Wajda o tych, którzy muszą pracować nocą, Munk o milicjantach – młodzieńcze filmy dokumentalne autorstwa słynnych reżyserów i operatorów można oglądać na stronie etiudy.filmschool.lodz.pl. To okazja, by dowiedzieć się, od czego swoje wielkie kariery zaczynali giganci polskiego kina. A przy okazji przypomnieć sobie, jak niezwykłym zjawiskiem była łódzka szkoła, popularnie zwana „filmówką”.
„Najlepsza w każdym ujęciu” – to hasło, które umieszczono na stronie internetowej Państwowej Wyższej Szkoły Filmowej, Telewizyjnej i Teatralnej w Łodzi.
To w pełni uzasadnione, bowiem uczelnia cały czas znajduje się w czołówkach światowych rankingów. W 2014 r. „The Hollywood Reporter” umieścił ją na drugim miejscu, po londyńskiej National Film and Television School.
Udostępnione etiudy słynnych absolwentów łódzkiej szkoły są teraz, jak podkreśla medioznawca prof. Wiesław Godzic, doskonałym metriałem dla studentów. – To świetne, że młodzi ludzie mogą skonfrontować się z pracami dawnych mistrzów, że wszystko jest teraz transparentne. To demokratyzacja artyzmu – mówi portalowi tygodnik.tvp.pl medioznawca.
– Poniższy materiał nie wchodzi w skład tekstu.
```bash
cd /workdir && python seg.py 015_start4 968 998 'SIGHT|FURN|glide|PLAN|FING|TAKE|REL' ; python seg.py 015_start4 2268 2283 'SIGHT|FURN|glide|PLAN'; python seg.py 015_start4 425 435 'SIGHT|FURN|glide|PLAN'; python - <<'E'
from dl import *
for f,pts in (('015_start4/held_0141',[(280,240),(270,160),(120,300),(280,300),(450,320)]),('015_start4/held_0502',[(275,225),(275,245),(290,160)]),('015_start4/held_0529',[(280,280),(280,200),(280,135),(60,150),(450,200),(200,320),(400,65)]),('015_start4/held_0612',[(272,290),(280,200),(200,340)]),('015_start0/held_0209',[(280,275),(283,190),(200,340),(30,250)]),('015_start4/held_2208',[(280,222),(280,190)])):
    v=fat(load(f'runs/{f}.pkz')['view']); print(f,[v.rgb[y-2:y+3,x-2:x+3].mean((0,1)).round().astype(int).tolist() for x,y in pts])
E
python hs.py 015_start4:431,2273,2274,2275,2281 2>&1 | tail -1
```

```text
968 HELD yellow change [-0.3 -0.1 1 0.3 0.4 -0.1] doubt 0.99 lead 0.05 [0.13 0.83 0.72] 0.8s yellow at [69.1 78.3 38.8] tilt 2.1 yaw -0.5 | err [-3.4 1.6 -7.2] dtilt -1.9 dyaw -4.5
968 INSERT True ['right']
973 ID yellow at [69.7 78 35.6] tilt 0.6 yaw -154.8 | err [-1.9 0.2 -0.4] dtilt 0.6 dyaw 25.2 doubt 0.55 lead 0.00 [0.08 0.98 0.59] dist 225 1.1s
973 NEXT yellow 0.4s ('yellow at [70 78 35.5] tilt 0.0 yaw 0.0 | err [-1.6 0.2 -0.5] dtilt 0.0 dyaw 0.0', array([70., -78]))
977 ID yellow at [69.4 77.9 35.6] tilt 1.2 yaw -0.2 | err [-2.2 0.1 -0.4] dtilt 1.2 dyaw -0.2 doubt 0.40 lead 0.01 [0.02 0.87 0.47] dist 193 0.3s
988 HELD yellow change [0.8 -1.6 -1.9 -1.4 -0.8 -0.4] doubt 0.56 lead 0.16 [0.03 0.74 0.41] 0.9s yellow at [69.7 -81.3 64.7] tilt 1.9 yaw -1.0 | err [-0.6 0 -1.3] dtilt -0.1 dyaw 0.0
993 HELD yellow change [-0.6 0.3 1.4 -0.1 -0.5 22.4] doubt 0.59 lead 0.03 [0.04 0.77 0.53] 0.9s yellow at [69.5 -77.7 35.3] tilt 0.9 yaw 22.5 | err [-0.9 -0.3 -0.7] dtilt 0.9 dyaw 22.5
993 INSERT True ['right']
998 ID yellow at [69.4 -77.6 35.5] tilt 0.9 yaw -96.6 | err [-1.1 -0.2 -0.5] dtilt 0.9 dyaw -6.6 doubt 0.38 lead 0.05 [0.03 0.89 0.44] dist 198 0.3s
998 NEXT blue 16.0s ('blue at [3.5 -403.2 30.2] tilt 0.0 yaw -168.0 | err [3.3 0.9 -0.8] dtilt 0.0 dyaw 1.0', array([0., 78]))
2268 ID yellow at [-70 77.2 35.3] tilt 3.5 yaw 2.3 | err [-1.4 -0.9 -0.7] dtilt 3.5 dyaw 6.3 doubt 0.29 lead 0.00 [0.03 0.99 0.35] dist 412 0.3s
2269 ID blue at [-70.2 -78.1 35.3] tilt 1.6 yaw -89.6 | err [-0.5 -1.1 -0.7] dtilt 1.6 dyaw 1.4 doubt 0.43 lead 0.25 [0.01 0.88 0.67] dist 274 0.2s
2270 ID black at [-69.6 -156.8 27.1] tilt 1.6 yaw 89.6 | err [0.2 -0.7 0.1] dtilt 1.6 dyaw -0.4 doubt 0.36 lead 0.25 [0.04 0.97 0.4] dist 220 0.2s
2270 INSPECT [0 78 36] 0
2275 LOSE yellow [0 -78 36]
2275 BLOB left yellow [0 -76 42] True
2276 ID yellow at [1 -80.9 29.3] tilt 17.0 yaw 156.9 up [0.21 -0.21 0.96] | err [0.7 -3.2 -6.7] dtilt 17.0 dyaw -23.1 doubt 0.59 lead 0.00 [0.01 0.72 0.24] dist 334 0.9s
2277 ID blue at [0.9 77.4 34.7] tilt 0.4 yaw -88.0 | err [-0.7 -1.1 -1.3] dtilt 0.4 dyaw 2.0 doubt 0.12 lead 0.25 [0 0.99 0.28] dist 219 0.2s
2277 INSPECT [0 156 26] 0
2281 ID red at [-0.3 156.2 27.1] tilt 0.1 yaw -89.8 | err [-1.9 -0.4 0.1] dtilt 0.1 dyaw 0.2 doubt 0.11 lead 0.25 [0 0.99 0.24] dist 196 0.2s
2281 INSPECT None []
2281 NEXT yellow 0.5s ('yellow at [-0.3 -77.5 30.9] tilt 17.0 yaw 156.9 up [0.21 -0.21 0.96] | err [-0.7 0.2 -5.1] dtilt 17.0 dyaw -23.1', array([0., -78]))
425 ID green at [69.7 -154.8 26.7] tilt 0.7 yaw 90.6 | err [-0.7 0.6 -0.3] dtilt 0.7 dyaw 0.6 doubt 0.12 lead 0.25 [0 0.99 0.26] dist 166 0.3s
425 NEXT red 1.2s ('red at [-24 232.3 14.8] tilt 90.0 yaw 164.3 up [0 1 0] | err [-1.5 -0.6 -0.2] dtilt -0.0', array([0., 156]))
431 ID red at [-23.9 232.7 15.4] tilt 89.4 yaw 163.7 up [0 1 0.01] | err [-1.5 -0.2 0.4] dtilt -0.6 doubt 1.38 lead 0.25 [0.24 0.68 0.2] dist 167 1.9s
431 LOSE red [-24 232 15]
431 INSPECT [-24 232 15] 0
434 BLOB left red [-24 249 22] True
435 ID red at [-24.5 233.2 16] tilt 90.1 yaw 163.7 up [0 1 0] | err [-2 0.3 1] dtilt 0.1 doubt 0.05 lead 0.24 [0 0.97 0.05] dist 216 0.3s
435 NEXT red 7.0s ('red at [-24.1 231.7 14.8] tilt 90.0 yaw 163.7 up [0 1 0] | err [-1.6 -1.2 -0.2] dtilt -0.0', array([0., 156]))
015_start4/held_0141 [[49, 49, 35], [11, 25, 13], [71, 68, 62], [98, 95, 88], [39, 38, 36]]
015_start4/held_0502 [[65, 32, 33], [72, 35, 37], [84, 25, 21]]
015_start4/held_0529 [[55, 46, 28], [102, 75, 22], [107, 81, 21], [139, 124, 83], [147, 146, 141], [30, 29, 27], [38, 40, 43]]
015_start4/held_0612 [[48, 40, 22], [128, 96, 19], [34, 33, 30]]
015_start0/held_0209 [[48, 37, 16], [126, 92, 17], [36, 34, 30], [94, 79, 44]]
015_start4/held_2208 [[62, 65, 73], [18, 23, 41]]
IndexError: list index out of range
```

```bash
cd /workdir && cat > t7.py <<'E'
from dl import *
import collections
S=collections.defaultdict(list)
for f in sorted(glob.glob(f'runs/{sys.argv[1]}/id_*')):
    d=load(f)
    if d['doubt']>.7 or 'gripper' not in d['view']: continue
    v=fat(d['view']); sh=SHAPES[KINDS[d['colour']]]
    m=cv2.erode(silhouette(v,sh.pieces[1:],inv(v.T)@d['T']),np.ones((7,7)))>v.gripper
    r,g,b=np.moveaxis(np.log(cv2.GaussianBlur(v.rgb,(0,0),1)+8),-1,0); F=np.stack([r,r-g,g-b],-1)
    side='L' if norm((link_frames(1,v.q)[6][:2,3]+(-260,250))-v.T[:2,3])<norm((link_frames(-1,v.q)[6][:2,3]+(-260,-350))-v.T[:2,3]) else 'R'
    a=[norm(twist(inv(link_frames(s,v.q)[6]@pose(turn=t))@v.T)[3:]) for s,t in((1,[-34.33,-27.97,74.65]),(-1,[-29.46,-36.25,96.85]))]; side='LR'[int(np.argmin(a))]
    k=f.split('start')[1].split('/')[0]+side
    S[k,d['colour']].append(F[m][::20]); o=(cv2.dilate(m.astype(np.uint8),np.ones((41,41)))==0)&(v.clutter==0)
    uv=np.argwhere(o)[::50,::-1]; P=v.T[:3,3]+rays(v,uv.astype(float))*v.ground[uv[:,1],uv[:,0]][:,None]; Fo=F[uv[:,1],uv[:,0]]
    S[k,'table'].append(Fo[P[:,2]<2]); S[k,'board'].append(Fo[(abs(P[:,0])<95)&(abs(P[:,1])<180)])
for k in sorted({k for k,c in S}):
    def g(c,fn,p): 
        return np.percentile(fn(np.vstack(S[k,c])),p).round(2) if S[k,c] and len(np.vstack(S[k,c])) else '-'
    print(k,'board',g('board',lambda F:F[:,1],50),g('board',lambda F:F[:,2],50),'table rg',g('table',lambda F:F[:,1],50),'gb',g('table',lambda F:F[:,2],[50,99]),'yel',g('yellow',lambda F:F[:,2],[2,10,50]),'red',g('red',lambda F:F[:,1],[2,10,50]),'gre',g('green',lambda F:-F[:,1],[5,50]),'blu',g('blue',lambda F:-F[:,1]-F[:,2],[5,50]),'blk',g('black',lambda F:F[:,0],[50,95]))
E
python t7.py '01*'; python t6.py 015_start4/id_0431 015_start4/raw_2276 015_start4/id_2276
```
Etiudy są też niezwykłym zapisem świata sprzed kilkudziesięciu lat. – Może przy okazji powstać bardzo ciekawa dyskusja między dawnymi i obecnymi czasami. Młodzi ludzie często nie rozumieją uwarunkowań, stresów i napięć, jakie przed laty dotykały twórców – dodaje prof. Godzic.
Artystyczny ferment kontra PRL
Z jednej bowiem strony – podkreśla medioznawca – „filmówka” oznaczała wolność. – Wolność artystyczną. Była jej oazą. Mówiono wtedy o młodych ludziach, którzy nie chodzili na zajęcia, bo coś innego, twórczego było dla nich ważne i pozwalano im na to. Nie lekceważyli studiów, ale je inaczej pojmowali – tłumaczy prof. Godzic.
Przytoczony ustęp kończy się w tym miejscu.